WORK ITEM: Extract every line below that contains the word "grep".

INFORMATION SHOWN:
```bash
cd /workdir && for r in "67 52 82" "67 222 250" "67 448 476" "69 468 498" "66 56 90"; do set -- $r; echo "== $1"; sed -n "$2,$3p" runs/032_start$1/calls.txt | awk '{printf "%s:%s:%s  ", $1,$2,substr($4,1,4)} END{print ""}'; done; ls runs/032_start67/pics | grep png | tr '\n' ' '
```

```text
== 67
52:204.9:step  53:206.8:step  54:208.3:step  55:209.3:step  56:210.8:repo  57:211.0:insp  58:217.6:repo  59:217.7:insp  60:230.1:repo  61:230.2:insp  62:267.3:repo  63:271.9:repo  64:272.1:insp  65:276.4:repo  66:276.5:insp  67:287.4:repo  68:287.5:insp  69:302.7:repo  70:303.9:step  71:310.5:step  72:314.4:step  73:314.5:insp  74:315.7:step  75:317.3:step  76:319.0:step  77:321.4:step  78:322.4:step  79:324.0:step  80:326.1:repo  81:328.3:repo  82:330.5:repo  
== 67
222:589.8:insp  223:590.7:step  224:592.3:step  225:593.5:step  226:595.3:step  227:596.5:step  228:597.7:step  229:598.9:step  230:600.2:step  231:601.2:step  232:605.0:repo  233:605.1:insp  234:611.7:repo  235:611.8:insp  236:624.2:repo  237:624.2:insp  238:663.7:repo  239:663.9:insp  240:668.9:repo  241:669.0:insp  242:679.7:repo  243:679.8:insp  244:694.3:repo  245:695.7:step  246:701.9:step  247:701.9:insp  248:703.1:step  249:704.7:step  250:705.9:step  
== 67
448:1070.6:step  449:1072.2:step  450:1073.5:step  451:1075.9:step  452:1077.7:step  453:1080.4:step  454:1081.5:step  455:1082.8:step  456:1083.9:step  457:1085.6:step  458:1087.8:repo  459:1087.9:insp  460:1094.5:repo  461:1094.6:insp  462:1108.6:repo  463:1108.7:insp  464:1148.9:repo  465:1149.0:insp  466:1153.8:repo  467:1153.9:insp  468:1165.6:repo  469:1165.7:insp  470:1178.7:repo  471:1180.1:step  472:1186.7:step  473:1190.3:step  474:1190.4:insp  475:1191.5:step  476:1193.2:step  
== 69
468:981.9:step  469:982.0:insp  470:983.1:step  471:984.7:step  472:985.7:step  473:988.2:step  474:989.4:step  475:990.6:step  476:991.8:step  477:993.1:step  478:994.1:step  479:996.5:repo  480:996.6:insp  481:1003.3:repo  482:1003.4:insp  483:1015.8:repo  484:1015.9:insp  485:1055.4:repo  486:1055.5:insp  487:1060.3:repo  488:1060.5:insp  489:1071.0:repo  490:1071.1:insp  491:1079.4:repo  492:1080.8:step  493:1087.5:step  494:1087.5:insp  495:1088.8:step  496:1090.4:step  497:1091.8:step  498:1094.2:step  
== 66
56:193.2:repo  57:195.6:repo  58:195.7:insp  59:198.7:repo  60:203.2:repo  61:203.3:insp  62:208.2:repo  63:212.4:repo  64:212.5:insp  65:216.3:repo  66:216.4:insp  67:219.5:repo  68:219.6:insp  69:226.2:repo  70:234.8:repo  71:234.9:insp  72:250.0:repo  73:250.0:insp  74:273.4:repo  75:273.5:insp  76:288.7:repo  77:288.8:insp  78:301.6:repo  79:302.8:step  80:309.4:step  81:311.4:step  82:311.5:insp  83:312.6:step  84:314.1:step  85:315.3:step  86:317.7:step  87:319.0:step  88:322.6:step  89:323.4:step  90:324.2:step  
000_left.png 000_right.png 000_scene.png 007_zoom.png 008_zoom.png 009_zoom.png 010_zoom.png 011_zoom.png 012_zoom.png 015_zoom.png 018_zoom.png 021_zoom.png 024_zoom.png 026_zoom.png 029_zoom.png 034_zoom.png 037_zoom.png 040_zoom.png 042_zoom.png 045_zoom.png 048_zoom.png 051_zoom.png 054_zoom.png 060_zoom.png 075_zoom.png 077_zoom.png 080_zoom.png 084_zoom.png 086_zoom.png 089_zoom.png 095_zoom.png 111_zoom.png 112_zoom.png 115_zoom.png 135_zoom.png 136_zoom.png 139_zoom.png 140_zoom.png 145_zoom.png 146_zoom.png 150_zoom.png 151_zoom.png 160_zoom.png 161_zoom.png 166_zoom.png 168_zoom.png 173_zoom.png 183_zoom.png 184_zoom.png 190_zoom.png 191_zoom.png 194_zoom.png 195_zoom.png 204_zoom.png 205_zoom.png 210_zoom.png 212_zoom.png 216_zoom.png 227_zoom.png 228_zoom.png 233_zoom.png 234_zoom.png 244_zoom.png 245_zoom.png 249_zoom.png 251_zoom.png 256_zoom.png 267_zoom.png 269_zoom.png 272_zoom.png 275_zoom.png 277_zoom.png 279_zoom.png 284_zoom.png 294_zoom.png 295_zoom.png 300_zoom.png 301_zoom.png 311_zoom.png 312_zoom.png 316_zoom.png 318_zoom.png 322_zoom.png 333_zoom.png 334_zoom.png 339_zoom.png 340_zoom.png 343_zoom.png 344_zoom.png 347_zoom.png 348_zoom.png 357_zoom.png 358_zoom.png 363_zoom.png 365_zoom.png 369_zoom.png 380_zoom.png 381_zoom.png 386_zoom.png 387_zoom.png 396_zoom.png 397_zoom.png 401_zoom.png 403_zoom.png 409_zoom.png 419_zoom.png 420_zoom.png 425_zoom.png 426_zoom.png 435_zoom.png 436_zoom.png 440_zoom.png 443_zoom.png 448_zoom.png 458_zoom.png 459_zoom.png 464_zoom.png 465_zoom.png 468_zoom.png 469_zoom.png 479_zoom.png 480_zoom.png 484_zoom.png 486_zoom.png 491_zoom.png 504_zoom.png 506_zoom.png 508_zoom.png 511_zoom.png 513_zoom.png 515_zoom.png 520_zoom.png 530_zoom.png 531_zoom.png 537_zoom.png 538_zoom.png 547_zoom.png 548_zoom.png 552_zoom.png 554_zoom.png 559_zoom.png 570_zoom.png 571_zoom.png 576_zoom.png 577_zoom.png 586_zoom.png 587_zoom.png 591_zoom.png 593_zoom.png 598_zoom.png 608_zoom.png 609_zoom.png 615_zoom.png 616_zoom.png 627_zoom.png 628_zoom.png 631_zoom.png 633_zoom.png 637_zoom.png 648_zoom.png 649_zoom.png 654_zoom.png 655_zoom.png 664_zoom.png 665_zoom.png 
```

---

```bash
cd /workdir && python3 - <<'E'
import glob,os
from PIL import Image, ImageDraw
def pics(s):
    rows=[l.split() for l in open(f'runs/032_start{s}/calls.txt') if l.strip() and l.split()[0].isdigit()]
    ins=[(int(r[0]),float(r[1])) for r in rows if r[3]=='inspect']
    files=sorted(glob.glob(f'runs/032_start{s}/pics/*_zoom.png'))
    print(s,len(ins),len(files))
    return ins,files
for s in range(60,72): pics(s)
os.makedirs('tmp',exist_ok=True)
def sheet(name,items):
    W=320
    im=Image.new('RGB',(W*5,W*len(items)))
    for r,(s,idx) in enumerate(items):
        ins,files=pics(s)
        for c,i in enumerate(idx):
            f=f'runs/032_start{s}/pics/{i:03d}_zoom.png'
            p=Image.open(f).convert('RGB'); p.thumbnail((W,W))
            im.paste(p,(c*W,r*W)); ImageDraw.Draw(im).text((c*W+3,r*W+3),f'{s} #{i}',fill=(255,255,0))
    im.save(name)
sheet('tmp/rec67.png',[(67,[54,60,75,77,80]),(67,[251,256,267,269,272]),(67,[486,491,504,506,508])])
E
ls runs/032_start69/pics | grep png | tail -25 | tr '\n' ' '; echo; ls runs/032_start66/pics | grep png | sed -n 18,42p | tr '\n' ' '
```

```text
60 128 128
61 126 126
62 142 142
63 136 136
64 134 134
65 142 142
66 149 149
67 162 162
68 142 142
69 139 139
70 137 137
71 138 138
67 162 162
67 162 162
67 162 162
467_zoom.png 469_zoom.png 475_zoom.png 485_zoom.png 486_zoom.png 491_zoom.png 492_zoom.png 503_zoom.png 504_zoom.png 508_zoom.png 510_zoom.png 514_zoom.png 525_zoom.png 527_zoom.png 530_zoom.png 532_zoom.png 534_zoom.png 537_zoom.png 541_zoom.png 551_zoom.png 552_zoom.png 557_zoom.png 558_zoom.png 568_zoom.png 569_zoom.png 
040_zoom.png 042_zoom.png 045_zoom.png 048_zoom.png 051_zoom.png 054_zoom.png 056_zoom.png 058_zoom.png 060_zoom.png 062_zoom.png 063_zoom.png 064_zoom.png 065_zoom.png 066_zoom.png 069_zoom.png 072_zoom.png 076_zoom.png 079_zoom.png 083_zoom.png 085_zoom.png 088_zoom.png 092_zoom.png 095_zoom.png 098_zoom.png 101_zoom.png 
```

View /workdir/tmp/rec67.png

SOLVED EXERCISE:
cd /workdir && for r in "67 52 82" "67 222 250" "67 448 476" "69 468 498" "66 56 90"; do set -- $r; echo "== $1"; sed -n "$2,$3p" runs/032_start$1/calls.txt | awk '{printf "%s:%s:%s  ", $1,$2,substr($4,1,4)} END{print ""}'; done; ls runs/032_start67/pics | grep png | tr '\n' ' '
ls runs/032_start69/pics | grep png | tail -25 | tr '\n' ' '; echo; ls runs/032_start66/pics | grep png | sed -n 18,42p | tr '\n' ' '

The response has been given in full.